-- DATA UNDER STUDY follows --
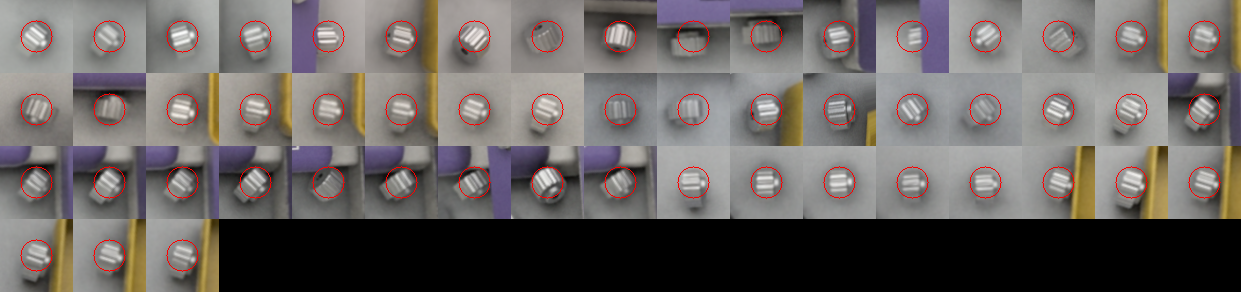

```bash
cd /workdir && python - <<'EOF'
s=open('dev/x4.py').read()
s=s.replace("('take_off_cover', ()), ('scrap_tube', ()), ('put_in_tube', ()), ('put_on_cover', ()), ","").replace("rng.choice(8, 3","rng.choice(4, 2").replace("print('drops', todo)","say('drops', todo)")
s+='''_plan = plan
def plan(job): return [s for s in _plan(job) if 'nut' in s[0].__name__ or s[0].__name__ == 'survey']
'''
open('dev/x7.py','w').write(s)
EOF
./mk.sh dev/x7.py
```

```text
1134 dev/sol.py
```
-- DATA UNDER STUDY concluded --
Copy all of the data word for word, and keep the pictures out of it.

```bash
cd /workdir && python - <<'EOF'
s=open('dev/x4.py').read()
s=s.replace("('take_off_cover', ()), ('scrap_tube', ()), ('put_in_tube', ()), ('put_on_cover', ()), ","").replace("rng.choice(8, 3","rng.choice(4, 2").replace("print('drops', todo)","say('drops', todo)")
s+='''_plan = plan
def plan(job): return [s for s in _plan(job) if 'nut' in s[0].__name__ or s[0].__name__ == 'survey']
'''
open('dev/x7.py','w').write(s)
EOF
./mk.sh dev/x7.py
```

```text
1134 dev/sol.py
```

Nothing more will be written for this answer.